In some cases the distinction is clear. If, for example, the entity used an incorrect substantively enacted tax rate (see 5.1 above) to calculate the liability in a previous period, the correction of that rate would – subject to materiality – be a prior year adjustment. A more difficult area is the treatment of accounting changes to reflect the resolution of uncertain tax treatments (see 5.2 above). These have in practice almost always been treated as measurement adjustments in the current period. However, a view could be taken that the eventual denial, or acceptance, by the tax authorities of a position taken by the taxpayer indicates that one or other party (or both) were previously misinterpreting the tax law. As with other aspects of accounting for uncertain tax treatments, this is an area where judgement may be required. IFRIC 23 suggests that entities would reassess judgements and estimates in response to a change in facts and circumstances, and that the financial effect would be recognised as a change in estimate under IAS 8, i.e. in the period of change [IFRIC 23.13, 14] (see 9.5 below).

5.4 Discounting of current tax assets and liabilities

In some jurisdictions, entities are permitted to settle current tax liabilities on deferred terms. Similarly, refunds of current tax might be receivable more than 12 months after the reporting date. IAS 12 specifically prohibits discounting of deferred tax assets and liabilities. [IAS 12.53]. However, the Standard is silent on the discounting of current tax assets and liabilities. In June 2004, the Interpretations Committee decided not to add this issue to its agenda, but expressed a general view that current taxes payable should be discounted when the effects are material. However, the Committee also noted a potential conflict with the requirements of IAS 20, which at the time was intended to be withdrawn.7 This has led to diversity in practice and it remains that entities are permitted, but not required, to discount current tax assets and liabilities. Accordingly, entities need to make an accounting policy choice and apply it consistently to all current taxes in all jurisdictions.

5.5 Intra-period allocation, presentation and disclosure

The allocation of current tax income and expense to components of total comprehensive income and equity is discussed at 10 below. The presentation and disclosure of current tax income expense and assets and liabilities are discussed at 13 and 14 below.

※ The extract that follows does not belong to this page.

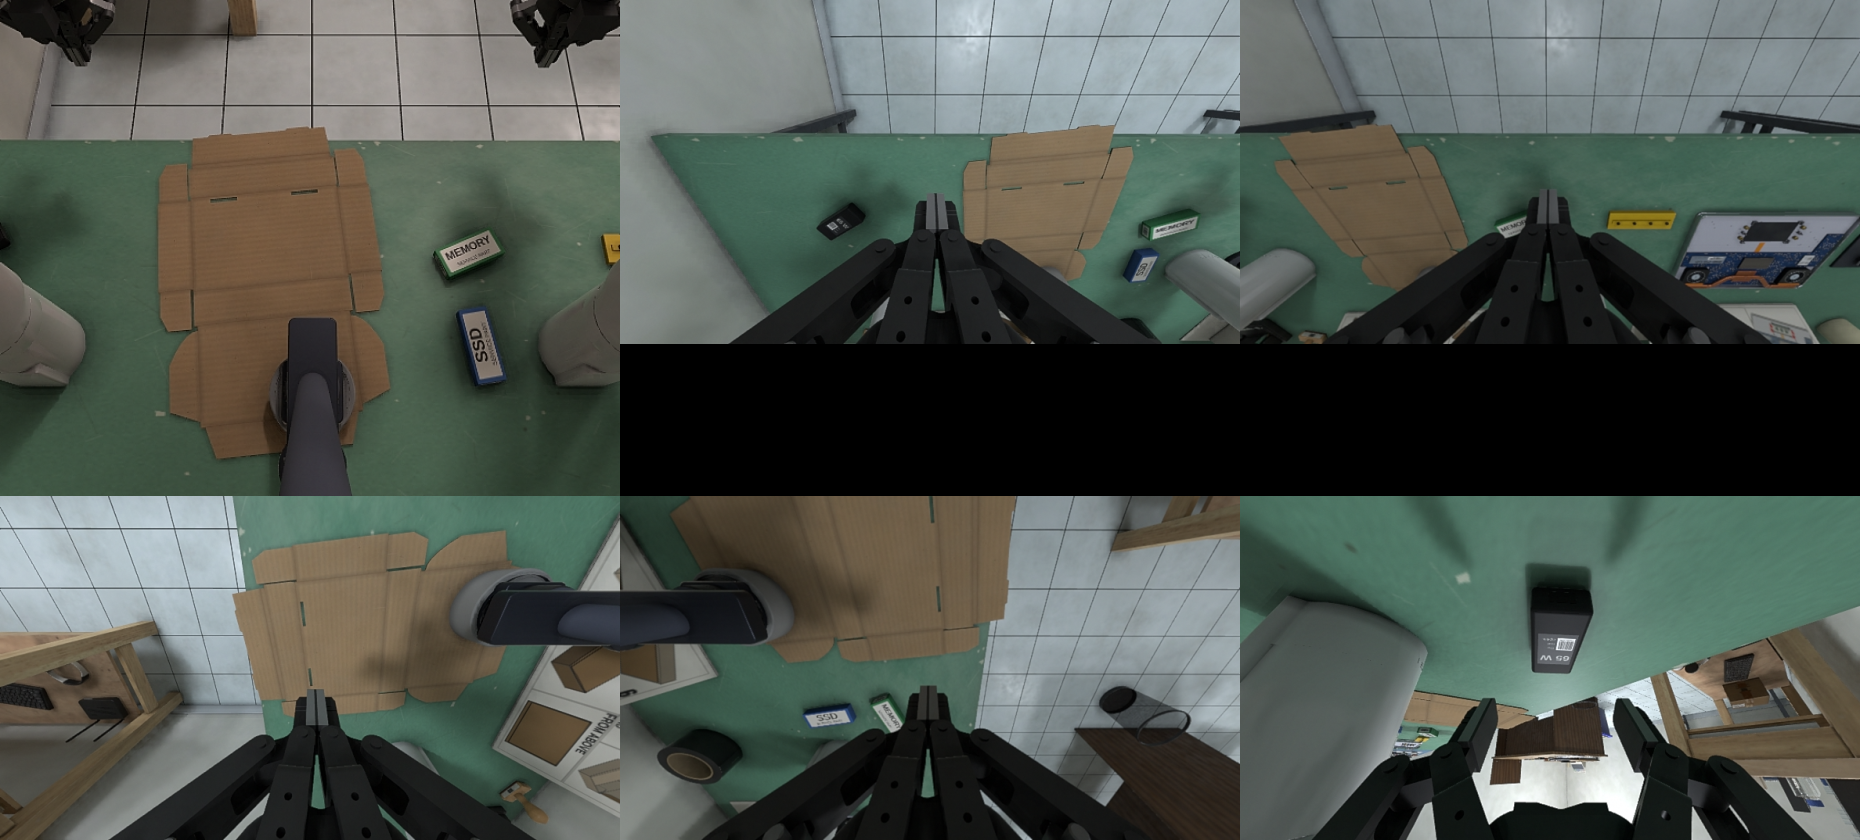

6 DEFERRED TAX – TAX BASES AND TEMPORARY DIFFERENCES

All deferred tax liabilities and many deferred tax assets represent the tax effects of temporary differences. Therefore, the first step in measuring deferred tax is to identify all temporary differences. The discussion below addresses only whether a temporary difference exists. It does not necessarily follow that deferred tax is recognised in respect of that difference, since there are a number of situations, discussed at 7 below, in which IAS 12 prohibits the recognition of deferred tax on a temporary difference.

Temporary differences are differences between the carrying amount of an asset or liability in the statement of financial position and its tax base. Temporary differences may be either:

  • taxable temporary differences, which result in taxable amounts in determining taxable profit (tax loss) of future periods when the carrying amount of the asset or liability is recovered or settled; or
  • deductible temporary differences, which result in amounts that are deductible in determining taxable profit (tax loss) of future periods when the carrying amount of the asset or liability is recovered or settled.

The tax base of an asset or liability is ‘the amount attributed to that asset or liability for tax purposes’. [IAS 12.5].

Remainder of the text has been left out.